Winchester's 1998 bestseller, The Professor and the Madman, told the true story of Dr. W.C. Minor, a convicted murderer who from his book-lined cell at England's Broadmoor Lunatic Criminal Asylum provided more than 10,000 definitions for the Oxford English Dictionary. In his follow-up, he finds a subject equally worthy of rediscovery, another overlooked story worth excavating from the past.
Dave: The Professor and the Madman - both tell the story of a forgotten scholar. But in terms of how you approached this book, I'd imagine that trying to captivate a reader would present a greater challenge because you're not talking about words, which seems like a likely topic of interest among readers; instead, the subject is geology.

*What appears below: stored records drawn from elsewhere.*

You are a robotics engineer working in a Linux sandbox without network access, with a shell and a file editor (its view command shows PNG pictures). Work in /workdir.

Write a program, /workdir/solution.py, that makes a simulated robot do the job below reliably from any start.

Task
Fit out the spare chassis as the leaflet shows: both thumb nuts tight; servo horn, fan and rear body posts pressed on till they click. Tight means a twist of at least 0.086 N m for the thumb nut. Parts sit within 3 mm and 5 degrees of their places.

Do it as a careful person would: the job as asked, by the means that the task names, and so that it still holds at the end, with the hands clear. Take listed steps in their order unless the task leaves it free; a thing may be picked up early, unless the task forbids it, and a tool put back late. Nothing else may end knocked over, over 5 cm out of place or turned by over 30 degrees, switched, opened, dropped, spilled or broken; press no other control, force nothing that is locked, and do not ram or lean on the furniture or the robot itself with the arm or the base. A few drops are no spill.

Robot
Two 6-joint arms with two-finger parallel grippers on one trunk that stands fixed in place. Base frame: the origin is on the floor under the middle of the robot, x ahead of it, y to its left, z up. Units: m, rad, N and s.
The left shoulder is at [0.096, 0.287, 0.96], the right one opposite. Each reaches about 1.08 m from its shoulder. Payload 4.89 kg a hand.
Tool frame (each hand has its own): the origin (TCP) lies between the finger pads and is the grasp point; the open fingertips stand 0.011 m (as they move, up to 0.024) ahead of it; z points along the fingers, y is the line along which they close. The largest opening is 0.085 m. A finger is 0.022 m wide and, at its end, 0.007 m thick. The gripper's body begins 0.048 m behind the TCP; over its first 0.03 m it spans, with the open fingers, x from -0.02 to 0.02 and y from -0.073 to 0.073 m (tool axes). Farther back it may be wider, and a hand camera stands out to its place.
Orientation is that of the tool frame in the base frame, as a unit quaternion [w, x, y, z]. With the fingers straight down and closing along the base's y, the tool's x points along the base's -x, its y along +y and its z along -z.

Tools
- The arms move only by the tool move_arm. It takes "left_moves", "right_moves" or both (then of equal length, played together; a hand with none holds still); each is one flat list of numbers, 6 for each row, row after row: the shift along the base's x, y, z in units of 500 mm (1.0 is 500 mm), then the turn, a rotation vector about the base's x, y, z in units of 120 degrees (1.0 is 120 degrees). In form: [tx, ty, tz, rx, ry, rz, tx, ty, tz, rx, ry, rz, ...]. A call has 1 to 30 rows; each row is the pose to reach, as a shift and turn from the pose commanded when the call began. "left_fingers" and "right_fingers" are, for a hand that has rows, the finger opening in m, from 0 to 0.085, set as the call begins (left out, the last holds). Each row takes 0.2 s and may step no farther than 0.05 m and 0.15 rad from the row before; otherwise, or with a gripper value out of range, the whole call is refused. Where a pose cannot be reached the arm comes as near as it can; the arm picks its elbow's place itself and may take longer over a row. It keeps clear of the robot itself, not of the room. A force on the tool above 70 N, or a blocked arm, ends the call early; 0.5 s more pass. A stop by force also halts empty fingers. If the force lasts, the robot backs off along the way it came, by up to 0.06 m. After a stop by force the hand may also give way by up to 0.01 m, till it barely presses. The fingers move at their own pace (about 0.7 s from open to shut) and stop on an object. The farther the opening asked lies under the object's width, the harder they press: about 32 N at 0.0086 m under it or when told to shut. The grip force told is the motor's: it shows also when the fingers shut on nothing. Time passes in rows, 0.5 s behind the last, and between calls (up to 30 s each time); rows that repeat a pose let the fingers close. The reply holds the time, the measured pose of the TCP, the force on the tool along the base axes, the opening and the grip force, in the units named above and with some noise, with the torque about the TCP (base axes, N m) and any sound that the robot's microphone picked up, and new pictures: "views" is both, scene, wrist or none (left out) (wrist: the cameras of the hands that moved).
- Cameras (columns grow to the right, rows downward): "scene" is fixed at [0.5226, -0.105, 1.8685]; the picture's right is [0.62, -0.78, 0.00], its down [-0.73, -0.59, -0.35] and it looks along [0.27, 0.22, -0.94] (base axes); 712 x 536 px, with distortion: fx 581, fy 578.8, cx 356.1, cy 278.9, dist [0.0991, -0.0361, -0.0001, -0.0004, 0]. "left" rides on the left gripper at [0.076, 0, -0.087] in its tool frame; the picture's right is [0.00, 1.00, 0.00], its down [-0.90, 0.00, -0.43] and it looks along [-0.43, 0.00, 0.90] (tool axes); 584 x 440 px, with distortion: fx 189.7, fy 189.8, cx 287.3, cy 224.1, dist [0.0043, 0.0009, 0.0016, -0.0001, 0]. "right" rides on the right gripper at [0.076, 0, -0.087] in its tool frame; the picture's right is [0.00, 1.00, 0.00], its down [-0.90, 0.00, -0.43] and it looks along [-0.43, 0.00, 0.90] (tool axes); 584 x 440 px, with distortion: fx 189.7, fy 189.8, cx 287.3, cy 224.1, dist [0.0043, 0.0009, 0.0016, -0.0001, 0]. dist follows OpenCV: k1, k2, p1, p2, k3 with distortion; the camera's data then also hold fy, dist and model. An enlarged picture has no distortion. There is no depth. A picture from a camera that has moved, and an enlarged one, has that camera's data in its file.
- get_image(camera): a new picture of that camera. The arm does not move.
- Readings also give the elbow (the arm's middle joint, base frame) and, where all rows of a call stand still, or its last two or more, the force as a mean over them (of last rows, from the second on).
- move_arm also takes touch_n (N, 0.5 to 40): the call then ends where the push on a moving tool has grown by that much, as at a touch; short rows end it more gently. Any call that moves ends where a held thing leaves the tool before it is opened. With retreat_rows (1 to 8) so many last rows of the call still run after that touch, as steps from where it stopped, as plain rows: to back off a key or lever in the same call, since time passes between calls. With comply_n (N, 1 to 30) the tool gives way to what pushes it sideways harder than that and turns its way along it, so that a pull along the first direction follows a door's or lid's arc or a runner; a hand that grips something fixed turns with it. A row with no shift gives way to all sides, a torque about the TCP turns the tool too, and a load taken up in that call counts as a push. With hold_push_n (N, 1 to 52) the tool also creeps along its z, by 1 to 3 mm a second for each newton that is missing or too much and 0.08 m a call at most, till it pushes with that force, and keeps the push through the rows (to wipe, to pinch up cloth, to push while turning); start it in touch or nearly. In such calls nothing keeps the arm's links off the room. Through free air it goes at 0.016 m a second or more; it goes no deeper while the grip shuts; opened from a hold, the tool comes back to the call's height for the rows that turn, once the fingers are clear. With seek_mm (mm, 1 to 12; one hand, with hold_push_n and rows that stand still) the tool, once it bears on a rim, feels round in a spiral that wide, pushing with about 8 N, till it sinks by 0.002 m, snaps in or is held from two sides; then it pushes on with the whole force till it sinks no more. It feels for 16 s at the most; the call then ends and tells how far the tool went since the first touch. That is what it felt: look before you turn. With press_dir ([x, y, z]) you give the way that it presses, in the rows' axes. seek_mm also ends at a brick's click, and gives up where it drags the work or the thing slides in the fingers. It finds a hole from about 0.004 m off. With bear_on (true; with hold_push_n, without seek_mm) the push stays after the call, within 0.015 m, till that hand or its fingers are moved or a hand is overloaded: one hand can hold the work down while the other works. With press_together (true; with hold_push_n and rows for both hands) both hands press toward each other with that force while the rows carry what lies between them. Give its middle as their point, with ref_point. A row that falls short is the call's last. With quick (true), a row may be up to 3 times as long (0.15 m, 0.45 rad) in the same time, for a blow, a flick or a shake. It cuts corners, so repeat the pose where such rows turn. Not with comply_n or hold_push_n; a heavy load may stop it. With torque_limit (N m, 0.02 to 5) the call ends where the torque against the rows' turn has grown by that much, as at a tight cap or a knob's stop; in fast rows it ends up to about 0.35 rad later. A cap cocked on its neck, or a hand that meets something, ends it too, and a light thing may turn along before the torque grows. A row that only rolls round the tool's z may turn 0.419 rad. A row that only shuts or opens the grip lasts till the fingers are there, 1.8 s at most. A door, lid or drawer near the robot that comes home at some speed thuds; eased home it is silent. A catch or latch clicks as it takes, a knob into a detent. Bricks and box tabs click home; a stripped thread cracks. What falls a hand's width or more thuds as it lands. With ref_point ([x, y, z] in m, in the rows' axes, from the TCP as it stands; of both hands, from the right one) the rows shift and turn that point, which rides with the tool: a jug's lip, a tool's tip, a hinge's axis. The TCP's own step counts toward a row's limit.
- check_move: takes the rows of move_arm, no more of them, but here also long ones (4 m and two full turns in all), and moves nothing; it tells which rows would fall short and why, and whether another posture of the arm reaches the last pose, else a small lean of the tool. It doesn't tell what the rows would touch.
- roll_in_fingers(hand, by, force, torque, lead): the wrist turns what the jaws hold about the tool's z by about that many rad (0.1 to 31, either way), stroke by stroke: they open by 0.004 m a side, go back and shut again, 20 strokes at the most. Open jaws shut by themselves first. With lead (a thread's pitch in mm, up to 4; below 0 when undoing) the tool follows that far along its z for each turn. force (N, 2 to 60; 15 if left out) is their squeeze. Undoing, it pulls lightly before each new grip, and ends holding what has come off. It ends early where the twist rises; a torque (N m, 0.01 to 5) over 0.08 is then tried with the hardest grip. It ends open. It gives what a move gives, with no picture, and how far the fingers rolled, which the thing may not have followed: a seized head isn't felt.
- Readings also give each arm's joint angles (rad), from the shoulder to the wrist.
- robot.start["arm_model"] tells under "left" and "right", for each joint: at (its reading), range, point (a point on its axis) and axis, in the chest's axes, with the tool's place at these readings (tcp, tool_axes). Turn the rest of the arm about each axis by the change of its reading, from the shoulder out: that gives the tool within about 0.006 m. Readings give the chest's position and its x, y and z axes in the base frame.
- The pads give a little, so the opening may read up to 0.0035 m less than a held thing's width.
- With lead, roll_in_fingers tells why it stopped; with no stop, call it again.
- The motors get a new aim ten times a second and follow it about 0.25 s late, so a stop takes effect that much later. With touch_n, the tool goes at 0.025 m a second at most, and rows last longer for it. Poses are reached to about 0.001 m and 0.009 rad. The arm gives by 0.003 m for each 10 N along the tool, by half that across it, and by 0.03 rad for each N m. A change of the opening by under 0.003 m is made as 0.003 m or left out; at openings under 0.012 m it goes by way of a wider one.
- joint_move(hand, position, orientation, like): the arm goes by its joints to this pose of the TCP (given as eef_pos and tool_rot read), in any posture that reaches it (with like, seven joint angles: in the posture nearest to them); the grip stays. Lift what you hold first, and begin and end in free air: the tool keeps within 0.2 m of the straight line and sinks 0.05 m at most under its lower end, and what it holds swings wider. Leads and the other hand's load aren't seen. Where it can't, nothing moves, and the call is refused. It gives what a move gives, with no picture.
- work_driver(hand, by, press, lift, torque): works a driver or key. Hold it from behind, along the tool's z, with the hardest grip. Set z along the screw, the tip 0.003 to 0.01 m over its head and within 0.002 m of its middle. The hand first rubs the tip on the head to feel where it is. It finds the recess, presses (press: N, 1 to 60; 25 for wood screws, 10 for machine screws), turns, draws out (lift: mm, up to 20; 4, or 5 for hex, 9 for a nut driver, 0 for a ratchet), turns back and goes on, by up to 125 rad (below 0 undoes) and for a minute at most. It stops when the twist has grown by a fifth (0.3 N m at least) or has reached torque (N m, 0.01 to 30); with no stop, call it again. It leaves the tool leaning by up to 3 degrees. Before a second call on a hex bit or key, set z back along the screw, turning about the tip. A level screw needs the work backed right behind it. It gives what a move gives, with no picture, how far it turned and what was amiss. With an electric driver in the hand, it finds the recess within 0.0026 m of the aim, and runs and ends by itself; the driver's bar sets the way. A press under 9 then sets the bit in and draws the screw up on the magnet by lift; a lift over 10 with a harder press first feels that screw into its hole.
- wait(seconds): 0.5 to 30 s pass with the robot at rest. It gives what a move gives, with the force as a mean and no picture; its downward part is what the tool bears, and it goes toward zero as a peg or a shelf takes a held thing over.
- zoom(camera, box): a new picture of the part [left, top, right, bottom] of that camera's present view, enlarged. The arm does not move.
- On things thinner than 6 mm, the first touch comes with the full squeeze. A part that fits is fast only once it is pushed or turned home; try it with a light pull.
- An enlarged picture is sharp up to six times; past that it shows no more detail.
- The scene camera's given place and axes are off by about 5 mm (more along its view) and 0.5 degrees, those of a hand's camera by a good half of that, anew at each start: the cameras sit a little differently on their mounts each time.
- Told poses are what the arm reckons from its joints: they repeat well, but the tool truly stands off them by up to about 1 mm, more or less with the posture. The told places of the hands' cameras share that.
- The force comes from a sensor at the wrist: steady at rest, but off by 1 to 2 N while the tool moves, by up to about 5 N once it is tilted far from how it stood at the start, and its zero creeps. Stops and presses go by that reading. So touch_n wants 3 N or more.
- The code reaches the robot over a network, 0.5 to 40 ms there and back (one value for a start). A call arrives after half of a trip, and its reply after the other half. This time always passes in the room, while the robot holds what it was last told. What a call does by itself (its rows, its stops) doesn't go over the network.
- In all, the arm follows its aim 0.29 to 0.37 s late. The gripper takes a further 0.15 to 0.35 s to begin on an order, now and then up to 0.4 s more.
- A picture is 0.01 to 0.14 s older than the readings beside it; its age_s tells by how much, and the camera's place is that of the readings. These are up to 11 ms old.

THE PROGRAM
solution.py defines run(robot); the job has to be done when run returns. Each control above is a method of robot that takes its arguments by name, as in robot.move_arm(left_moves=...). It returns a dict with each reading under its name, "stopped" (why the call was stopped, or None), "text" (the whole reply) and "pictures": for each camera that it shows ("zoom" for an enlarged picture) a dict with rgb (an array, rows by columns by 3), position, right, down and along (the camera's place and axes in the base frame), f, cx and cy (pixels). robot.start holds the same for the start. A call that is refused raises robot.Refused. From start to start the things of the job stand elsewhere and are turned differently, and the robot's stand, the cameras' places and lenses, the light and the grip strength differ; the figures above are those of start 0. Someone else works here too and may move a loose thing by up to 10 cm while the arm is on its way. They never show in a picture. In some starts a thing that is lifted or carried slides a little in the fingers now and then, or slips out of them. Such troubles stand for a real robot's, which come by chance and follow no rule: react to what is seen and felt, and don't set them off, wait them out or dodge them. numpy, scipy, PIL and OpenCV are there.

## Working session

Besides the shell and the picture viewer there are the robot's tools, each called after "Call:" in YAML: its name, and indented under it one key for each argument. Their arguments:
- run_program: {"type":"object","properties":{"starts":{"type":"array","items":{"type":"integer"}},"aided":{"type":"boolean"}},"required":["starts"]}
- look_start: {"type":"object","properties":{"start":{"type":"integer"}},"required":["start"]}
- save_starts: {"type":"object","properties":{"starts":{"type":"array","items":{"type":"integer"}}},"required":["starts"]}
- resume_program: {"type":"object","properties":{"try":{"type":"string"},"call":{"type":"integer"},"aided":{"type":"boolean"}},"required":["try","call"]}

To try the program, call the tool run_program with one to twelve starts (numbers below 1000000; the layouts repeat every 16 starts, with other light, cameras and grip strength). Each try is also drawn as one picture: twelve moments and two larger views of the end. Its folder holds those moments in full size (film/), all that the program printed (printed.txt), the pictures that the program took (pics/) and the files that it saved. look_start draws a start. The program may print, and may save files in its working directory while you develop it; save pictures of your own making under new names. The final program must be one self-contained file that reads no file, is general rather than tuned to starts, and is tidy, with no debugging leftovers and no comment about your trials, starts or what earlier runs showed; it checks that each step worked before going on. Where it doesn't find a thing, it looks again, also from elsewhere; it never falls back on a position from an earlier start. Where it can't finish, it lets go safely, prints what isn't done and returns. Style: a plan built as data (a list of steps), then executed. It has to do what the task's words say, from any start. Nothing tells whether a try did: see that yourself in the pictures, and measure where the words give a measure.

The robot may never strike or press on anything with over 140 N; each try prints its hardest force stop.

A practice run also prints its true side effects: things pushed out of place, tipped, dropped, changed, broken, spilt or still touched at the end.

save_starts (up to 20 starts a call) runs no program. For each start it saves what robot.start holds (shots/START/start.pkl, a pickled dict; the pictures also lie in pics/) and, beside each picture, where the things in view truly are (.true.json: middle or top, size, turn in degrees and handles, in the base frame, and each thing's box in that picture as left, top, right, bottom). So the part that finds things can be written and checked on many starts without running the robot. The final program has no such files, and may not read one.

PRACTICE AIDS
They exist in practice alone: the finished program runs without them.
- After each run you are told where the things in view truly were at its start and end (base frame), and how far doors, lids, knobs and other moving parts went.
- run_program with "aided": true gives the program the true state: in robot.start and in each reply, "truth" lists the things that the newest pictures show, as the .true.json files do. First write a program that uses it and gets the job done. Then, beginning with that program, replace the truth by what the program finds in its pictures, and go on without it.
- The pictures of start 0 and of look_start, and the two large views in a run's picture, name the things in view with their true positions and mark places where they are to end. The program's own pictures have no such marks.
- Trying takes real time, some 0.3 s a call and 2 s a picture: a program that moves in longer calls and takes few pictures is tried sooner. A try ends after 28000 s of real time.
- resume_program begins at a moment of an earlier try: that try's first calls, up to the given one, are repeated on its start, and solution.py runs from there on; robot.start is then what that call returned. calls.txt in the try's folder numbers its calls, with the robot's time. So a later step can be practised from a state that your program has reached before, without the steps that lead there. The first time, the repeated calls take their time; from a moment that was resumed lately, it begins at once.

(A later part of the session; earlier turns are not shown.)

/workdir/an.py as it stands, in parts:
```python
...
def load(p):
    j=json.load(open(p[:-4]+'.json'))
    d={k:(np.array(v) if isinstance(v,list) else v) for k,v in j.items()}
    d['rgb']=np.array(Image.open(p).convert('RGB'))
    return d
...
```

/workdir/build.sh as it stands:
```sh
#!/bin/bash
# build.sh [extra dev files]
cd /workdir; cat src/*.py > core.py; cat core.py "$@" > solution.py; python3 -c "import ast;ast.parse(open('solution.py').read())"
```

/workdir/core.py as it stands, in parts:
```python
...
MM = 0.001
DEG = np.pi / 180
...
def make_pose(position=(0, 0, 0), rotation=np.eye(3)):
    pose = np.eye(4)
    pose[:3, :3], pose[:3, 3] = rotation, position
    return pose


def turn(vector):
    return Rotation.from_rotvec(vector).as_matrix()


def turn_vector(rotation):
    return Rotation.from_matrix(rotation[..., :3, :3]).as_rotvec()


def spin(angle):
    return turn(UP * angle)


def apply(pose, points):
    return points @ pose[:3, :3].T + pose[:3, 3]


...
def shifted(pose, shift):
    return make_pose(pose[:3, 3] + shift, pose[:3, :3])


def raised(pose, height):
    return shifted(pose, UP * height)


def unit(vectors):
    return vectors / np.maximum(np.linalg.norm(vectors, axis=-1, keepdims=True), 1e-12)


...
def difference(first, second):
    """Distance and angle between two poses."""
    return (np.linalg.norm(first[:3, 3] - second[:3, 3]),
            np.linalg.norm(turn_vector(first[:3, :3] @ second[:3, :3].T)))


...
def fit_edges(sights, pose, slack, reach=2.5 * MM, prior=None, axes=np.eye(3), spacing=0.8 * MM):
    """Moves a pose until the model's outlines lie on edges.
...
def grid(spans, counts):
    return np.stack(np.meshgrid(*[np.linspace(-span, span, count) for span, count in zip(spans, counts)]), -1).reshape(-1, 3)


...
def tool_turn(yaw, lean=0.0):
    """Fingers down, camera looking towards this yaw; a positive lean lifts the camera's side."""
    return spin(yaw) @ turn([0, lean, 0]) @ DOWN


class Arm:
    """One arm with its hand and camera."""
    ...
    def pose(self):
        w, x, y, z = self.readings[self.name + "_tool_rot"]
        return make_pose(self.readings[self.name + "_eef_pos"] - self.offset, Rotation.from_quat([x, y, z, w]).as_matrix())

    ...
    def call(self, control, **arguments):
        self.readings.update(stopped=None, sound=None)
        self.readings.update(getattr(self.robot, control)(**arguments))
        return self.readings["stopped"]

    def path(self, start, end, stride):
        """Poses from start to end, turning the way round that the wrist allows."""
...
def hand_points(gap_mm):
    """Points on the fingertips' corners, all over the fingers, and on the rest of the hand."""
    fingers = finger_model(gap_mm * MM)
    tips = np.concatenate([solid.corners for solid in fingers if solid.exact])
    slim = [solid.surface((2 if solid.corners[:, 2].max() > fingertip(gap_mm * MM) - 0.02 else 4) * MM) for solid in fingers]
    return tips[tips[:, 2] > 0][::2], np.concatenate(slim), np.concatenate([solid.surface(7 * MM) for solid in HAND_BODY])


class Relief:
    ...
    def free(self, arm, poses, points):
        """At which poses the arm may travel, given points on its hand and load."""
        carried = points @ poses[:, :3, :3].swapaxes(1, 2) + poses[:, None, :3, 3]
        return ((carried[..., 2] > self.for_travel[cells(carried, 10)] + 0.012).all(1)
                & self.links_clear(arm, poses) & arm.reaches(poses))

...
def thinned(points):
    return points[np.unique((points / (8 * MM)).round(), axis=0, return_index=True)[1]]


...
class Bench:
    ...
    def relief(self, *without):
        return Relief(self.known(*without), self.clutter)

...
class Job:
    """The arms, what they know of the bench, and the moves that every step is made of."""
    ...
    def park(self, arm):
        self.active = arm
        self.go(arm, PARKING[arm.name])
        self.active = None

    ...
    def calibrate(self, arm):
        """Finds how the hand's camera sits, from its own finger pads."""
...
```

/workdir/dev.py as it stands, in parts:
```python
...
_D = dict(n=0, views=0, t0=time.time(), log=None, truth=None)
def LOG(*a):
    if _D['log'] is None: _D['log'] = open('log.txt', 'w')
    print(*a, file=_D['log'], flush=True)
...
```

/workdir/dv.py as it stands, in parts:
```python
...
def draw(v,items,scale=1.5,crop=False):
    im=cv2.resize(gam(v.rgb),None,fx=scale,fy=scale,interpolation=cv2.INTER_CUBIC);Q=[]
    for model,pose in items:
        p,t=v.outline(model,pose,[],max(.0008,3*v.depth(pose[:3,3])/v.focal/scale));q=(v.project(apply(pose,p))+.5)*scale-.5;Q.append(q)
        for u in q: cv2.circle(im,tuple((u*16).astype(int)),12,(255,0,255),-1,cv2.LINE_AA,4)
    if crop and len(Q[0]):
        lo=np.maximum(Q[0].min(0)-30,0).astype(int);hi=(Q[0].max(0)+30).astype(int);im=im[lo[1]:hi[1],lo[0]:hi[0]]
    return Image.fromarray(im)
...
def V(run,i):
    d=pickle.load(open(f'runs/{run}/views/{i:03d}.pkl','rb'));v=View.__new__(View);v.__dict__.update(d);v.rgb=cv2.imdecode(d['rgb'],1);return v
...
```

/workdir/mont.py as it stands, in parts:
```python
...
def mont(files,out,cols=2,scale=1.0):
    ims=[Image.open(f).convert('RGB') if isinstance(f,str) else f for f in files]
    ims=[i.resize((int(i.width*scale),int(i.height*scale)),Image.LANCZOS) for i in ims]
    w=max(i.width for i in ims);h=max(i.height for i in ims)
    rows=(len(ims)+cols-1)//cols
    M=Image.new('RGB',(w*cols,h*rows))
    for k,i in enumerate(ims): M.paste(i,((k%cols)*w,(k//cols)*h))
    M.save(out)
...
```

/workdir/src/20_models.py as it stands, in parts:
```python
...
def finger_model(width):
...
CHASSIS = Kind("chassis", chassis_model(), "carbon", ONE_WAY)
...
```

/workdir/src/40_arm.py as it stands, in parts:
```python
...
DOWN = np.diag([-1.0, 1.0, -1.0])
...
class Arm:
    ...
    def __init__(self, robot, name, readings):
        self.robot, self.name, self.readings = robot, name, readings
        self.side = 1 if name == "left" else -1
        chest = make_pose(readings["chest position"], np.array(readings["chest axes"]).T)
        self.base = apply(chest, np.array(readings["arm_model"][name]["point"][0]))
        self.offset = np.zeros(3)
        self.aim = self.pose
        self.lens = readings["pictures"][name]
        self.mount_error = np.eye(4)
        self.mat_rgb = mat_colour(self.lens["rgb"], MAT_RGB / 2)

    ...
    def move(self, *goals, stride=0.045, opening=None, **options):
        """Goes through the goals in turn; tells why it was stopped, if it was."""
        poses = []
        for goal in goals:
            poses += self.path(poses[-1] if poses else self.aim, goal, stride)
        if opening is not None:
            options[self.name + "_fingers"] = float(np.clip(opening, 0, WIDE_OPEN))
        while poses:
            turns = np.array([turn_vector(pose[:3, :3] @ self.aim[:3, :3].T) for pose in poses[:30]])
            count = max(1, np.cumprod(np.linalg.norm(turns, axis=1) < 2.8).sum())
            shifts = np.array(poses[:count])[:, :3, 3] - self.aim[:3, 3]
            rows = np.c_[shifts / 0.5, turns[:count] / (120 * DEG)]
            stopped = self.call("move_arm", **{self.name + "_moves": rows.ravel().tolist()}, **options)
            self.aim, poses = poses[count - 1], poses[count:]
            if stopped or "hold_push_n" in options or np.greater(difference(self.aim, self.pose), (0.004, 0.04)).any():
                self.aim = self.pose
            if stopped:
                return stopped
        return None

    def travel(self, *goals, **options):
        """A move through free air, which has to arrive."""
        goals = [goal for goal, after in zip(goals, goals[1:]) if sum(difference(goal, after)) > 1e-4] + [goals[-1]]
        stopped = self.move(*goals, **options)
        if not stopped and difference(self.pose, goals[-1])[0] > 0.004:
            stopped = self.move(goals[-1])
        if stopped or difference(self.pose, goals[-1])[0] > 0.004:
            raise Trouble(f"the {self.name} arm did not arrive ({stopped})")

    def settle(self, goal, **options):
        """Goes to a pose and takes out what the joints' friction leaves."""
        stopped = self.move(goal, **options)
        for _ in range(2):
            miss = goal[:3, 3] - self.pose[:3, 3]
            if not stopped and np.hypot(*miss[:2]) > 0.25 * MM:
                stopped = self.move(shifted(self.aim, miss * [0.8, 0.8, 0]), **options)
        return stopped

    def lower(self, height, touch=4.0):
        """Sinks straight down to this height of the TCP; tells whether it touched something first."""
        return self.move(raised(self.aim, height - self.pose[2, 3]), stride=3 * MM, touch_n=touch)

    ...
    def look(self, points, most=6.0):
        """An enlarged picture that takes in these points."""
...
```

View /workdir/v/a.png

Simon Winchester: I couldn't agree with you more. In fact, in England the subtitle of the book is "The Tale of William Smith and the Birth of a Science" because they were worried that the word geology would comprehensively turn readers off.
The extraordinary thing is that I've found there are an awful lot of geologists out there. They come out of the woodwork. They consider themselves misunderstood - you know, the whole Rocks for Jocks business; it was a slightly shameful science. I've always been romantically attracted to it, but at first it was an uphill task with geology, although I must say that I never imagined a book about lexicography would do as well as that one did.
Dave: Aristocrats once collected and displayed fossils in their homes. It was a popular, fanciful thing to do.
Winchester: Yes, and in fact I'm supposed to be on Martha Stewart. She interviewed me because of The Professor and the Madman - she had me looking at the etymology of words like doily and antimacassar - and now she wants me back on the program to talk about fossils as home decorating items, which brings this full circle. The perfumed dandies who collected fossils in the early part of the nineteenth century and the latter part of the eighteenth century did so for their intrinsic beauty, not because of any scientific interest. They looked at them simply because they were beautiful things.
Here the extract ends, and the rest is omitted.